Will Self was explaining to the Independent on Sunday how the Observer sacked him for snorting a line of heroin on the Prime Minister's election jet. Self, after lying low, admitted the offence to Editor-in-Chief Alan Rusbridger and Observer editor Will Hutton and was promptly sacked.

And why not, you may ask? Snorting heroin on the Prime Minister's jet if not wrong in itself, was surely putting the reputation of the Observer at risk. But the truth is Hutton knew exactly what the risk was when he sent Self to cover John Major's election campaign.

'I'm a hack hired because I do drugs', explained Self. His reputation as a risque writer has been made writing novels of the junkie world he once inhabited. He is known for taking risks. When the Observer put Self on the Prime Minister's place they knew what they were doing.
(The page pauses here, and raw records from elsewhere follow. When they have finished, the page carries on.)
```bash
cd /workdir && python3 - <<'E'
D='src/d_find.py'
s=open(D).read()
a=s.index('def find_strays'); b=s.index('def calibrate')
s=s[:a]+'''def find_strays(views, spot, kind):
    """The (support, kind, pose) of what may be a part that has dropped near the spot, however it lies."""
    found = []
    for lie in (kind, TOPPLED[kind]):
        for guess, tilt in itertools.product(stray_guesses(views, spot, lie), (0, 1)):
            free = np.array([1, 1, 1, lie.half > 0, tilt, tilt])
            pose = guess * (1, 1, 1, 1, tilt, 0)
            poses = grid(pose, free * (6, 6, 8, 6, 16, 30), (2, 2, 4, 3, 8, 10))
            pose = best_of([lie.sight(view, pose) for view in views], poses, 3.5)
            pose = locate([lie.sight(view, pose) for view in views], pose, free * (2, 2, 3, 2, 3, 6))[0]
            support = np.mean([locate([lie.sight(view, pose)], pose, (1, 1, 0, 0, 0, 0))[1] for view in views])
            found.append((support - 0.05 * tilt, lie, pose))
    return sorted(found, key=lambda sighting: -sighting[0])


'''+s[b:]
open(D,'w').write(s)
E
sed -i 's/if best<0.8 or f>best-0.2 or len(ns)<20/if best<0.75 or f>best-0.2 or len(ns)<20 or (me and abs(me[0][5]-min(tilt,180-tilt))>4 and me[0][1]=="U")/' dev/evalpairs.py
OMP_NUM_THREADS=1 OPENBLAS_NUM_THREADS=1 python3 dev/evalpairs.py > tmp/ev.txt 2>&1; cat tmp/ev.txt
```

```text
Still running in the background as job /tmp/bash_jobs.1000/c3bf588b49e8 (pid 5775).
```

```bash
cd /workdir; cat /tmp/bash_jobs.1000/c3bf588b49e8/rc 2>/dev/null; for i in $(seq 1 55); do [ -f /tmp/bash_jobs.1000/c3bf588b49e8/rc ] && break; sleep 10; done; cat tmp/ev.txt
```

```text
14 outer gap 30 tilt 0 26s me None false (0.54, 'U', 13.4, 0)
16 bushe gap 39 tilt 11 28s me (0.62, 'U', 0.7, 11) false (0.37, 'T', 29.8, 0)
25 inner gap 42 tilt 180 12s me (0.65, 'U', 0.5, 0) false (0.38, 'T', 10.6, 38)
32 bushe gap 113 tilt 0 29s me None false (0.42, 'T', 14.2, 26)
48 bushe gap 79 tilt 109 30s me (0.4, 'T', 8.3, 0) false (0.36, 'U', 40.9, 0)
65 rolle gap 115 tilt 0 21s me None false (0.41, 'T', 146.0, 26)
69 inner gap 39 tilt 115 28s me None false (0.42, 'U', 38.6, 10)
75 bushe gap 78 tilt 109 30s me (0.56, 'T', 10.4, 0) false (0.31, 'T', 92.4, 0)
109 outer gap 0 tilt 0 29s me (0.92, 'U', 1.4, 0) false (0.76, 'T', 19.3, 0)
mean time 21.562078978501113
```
It was a cute idea. Self's louche personality would be a contrast to John Major's stuffed shirt. How daring. But in the end it was Will Hutton who ended up behaving like a stuffed shirt.

In a self-righteous editorial Hutton justified sacking Self by saying that it was not so much the heroin as a question of trust. Get real! The man is a heroin user. Hutton surely does not expect Self to own up to using a Class A drug and risk imprisonment.

The truth is that the Observer has been hoist by its own petard. It was the Observer and the Guardian that made 'trust' the defining feature of the election - at the expense of any discussion of policy. Concentrating their fire upon 'Conservative sleaze', was bound to backfire. As the Will Self episode illustrates journalists are unlikely to be sleaze-free.

Will Self is right to point out the prevailing moralism in this election campaign, but reluctant to admit that it was the Guardian/Observer campaign on Sleaze that did most to crank it up.

Will Hutton's editorial blathers on about the issue of trust like a born-again Christian - a long way from the daring editor who wanted to frighten the Prime Minister with a representative of the drug culture. Instead, Hutton threw Self to the lions, when it was he who should have taken the blame. But that is what Britain would be like if the Observer has its way. Everybody would have to be on their best behaviour for fear offending the new moralism of the anti-sleaze campaigners, and ratting on your friends and associates would be the order of the day.

Meanwhile in Tatton the Guardian reports that their anti-sleaze candidate Martin Bell is just too nice and too honest to play the political game. The Guardian's campaign to attack sitting Tory MP Neil Hamilton on the sleaze issue - at the expense of challenging his policies - looks wobbly. So the Guardian has decided to get its excuses in early by blaming the voters:

'They can't blame the man in white, whose only crime is to be unstained by the black art of politics. They know that if Mr Hamilton wins, the blame will rest on the voters.'
In that event, perhaps the Guardian should dissolve the Tatton constituency and elect another?